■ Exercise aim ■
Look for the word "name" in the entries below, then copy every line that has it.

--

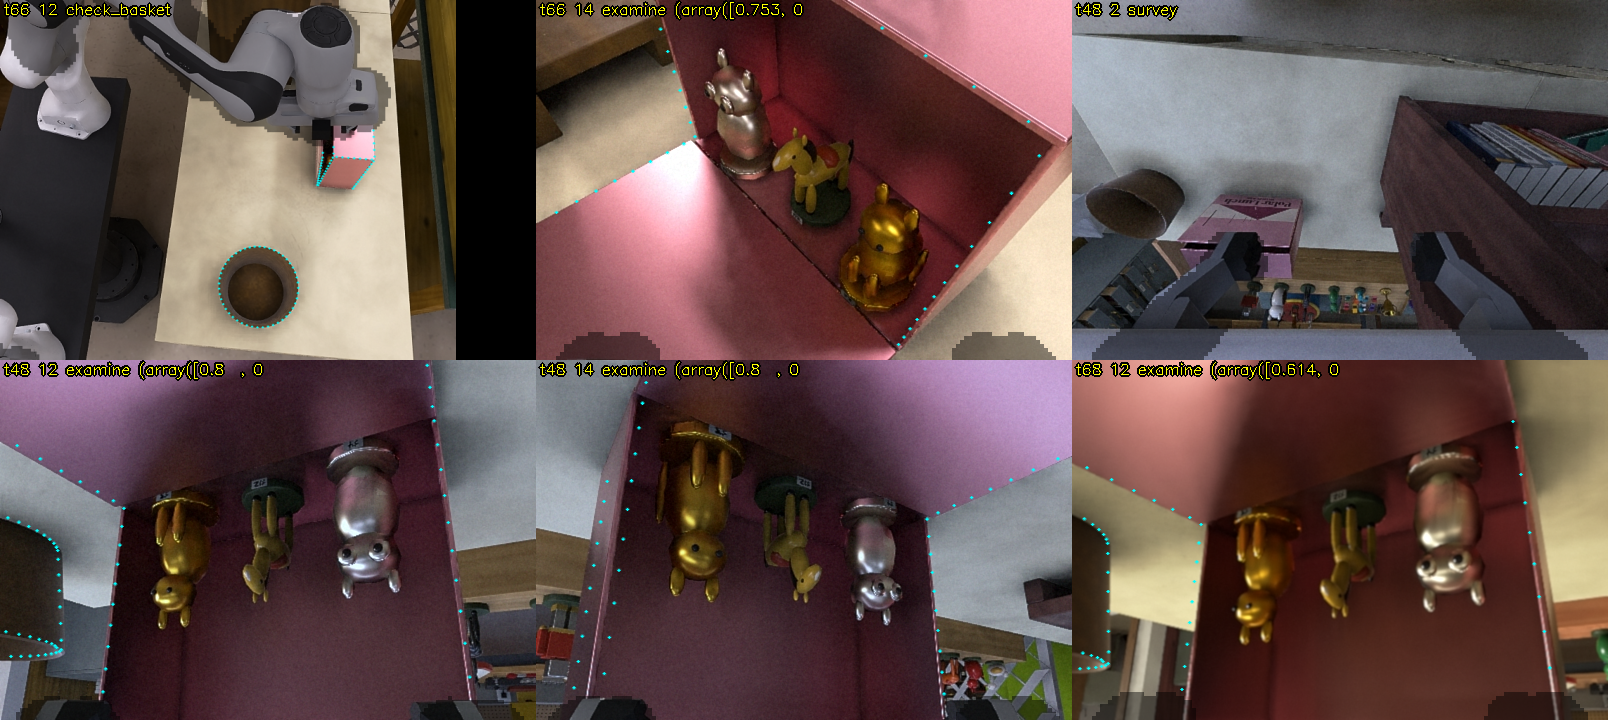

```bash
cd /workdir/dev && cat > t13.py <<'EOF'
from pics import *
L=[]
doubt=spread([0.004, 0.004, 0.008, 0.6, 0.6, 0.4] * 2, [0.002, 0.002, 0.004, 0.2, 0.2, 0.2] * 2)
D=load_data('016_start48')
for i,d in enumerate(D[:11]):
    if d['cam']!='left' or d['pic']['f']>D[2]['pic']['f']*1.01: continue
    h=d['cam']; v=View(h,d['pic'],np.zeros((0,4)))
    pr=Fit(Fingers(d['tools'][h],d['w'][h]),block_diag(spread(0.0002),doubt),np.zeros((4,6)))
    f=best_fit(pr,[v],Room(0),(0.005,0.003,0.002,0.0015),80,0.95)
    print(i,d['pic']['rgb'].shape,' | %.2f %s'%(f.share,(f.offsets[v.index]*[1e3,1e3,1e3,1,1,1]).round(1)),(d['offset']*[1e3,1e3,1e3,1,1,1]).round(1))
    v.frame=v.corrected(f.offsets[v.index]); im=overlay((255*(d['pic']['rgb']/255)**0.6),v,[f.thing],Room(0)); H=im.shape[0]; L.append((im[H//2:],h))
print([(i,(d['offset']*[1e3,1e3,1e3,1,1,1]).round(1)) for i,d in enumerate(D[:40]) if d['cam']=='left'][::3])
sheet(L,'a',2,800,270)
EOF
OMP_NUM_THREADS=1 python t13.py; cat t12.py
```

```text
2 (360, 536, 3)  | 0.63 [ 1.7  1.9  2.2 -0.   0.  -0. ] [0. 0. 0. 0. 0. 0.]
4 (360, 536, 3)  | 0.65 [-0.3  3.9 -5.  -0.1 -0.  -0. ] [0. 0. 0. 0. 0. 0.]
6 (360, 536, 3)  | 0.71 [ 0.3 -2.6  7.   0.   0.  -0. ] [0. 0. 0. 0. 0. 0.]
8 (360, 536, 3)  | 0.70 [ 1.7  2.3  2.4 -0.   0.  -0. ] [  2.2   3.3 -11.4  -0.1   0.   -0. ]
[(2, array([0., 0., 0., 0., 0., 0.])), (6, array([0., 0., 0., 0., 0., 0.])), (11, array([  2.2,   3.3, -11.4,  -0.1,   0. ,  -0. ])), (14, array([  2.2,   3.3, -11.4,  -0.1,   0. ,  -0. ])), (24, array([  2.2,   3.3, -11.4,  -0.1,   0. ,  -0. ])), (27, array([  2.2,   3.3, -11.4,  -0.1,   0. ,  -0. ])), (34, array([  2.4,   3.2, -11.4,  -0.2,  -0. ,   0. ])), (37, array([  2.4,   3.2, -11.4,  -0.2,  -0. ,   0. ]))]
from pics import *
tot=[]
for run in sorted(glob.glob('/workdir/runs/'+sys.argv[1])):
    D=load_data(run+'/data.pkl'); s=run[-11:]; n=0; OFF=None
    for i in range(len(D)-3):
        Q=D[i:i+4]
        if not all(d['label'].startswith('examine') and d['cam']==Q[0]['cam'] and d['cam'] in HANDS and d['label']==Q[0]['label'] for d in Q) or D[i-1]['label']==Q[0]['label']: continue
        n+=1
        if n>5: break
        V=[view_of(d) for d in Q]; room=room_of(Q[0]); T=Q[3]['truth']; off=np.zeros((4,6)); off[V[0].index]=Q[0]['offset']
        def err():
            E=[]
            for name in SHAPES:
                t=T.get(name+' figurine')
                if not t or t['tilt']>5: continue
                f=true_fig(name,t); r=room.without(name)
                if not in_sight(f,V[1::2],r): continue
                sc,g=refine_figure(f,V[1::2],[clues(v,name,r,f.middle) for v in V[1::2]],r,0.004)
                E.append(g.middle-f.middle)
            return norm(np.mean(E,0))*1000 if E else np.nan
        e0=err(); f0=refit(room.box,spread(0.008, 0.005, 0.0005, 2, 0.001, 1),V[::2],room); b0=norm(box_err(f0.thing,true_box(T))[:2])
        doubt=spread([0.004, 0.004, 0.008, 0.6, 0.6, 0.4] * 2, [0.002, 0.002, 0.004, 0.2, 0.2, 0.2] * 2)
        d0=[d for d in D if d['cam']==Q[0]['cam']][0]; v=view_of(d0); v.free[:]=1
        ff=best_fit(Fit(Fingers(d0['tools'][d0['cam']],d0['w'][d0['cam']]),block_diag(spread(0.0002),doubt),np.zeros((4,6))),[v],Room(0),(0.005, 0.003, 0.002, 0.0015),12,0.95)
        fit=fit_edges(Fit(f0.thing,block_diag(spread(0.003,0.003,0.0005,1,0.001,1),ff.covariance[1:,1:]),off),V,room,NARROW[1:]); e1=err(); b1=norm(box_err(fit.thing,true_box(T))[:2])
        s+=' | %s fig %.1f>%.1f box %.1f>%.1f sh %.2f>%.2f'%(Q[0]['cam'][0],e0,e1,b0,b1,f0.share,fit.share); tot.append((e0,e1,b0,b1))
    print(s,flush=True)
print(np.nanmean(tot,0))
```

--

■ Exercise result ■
            for name in SHAPES:
                t=T.get(name+' figurine')
                f=true_fig(name,t); r=room.without(name)
                sc,g=refine_figure(f,V[1::2],[clues(v,name,r,f.middle) for v in V[1::2]],r,0.004)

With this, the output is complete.